What about the economy? Well, the U.S. is mired in a demand-side recession. Factories and workers are laying idle. An RES will spur demand for clean energy up and down an enormous supply chain and spur deployment of private capital without costing the federal budget anything. A quarter of the RES in the Energy Committee bill can be met with energy efficiency, which is also labor intensive and “can’t be offshored,” as they say.

According to a new report from Navigant Consulting (PDF), an RES of 25 percent by 2025 (much more ambitious than what’s on the table in the Senate) would support  274,000 new clean energy jobs. Furthermore, those jobs would be created in every region of the country, including the Southeast, where opposition to an RES tends to be centered.

Is it popular? Any politician should be so popular. Last month in a Pew/National Journal poll a whopping 78 percent of respondents supported an RES, including 70 percent of Republicans and 77 percent of Independents. Requiring utilities to use more clean energy has been one of the most reliably popular energy policy options for years. The last few months have seen a stream of editorials, signed letters, and statements of support of the policy from prominent conservatives and industry groups.

Not many policies get this kind of bipartisan support these days. People are fond of saying energy should be a bipartisan issue and surely reasonable people can agree, etc. Well, here it is, happening.

Harry Reid and Lindsey GrahamBut … you knew there was a but, right? … it’s tough to see it passing this year. The harsh math of the filibuster means Harry Reid depends entirely on Republican votes. Time after time this session, this or that Republican has held out the prospect of cooperation; time after time, they’ve yanked it away in the end.

Right now, Republicans are in the catbird seat. By all indications they are heading for historic victories in the 2012 midterms. Every poll is swinging their way and the Democrats are having one crappy news cycle after another. What conceivable incentive do they have to allow Dems a legislative victory at this late hour, right when they’re on the ropes?

I mean, in a period of 10 percent unemployment, the GOP fought against unemployment benefits. You think they won’t block an RES? They’re now arguing against R&D tax credits and infrastructure spending, two policies they have (rhetorically) supported for years. You think they won’t turn their back on an RES?

Few people on the center left — and I include both Obama and Reid in this — seem able to get their heads around what the GOP has become. They keep thinking there are policy compromises so obviously in the public interest that Republicans will feel a sense of shame and call a time out on partisan warfare. By now, though, it should be clear beyond all doubt that Republicans have no interest in doing so. It’s got nothing to do with policy or the public interest. Maximal obstruction is proving electorally successful for the GOP and getting power back is their sole and overriding priority. Pressure on their members not to cross the aisle will be overwhelming. They want to destroy Obama and the Dems. That’s it. That’s really it.
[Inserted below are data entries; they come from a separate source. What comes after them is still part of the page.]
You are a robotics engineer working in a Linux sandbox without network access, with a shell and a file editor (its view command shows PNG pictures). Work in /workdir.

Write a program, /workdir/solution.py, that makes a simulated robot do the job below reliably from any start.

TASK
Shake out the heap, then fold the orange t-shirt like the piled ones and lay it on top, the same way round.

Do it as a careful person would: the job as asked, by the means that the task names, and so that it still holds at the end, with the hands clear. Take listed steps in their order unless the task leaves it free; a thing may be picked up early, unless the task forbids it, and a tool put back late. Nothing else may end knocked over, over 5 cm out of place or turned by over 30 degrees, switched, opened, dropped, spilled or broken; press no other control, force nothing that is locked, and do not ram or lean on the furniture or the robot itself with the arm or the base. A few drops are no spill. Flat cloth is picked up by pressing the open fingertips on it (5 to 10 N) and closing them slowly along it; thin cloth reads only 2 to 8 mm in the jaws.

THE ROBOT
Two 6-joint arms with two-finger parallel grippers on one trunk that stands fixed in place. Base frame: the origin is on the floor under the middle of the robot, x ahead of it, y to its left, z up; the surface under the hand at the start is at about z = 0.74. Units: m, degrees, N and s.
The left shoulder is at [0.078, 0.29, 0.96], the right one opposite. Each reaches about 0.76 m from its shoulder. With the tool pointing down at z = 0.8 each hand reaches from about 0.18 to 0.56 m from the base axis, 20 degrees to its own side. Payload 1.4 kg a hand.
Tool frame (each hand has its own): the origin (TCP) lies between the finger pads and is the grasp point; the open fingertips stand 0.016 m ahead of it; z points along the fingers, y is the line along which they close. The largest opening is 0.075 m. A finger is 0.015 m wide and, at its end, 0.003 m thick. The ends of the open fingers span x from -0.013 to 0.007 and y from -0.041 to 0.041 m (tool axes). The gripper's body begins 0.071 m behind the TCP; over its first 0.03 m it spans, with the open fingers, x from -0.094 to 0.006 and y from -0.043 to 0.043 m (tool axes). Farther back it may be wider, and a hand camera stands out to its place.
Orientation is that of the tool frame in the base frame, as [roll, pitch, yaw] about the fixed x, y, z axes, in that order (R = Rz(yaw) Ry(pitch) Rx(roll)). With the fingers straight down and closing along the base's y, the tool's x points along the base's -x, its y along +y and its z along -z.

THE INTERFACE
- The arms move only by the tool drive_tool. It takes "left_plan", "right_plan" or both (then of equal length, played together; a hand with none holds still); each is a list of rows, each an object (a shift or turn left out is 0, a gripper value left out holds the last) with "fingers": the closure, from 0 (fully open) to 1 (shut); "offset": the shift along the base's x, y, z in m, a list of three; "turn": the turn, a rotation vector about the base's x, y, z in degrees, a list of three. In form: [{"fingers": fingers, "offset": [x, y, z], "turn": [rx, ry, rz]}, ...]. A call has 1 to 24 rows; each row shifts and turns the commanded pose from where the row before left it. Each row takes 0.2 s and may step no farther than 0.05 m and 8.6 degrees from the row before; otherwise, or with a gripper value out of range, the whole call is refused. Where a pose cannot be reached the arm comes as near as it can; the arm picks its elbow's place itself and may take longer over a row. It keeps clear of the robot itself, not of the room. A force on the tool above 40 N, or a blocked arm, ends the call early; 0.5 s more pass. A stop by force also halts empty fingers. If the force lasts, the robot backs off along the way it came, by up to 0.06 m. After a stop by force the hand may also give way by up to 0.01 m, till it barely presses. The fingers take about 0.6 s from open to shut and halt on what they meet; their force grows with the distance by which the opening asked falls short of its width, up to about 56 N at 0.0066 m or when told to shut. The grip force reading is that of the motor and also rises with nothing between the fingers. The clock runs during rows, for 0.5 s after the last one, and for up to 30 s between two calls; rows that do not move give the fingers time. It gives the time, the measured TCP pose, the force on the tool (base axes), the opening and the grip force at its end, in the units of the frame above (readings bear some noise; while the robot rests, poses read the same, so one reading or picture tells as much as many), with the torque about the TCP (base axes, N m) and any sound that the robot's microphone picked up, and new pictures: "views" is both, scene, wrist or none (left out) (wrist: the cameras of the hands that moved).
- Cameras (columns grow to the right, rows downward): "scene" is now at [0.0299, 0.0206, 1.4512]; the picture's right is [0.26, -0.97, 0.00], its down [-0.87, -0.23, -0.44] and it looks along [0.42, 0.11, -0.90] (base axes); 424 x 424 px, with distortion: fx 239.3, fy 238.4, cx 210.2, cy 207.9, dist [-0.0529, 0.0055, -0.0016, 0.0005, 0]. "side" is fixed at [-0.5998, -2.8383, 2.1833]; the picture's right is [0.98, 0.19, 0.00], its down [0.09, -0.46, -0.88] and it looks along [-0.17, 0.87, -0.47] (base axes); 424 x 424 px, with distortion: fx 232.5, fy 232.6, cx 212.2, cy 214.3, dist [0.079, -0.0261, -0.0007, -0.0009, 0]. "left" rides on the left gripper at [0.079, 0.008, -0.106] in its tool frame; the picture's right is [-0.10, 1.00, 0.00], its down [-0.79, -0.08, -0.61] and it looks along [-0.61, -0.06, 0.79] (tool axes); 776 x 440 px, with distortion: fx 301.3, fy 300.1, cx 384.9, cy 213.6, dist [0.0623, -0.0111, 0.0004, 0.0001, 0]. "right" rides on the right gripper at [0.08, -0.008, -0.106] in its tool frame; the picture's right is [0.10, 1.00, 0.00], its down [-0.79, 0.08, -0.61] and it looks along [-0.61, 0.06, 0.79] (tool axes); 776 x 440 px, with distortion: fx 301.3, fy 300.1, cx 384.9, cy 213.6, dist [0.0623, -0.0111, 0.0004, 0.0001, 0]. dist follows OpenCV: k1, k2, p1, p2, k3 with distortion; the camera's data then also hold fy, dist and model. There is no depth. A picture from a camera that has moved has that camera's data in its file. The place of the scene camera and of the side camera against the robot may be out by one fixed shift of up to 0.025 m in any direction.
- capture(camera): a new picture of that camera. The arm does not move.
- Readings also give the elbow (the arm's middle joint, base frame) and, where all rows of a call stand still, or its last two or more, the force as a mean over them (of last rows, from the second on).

But hell. Maybe Reid is right that if he approaches Republican senators during the lame duck session they’ll be free of electoral pressure and ready to get something done an RES. Maybe I’ll be proven wrong and readers will be right to scold me for seeing the Congressional GOP as a purely malign force in contemporary energy policy. I certainly hope so. I commend all the work being done to make it so and encourage anyone who can to join that work. But at the moment my pessimism-of-the-intellect is sitting on top of my optimism-of-the-will, giving it a wedgie.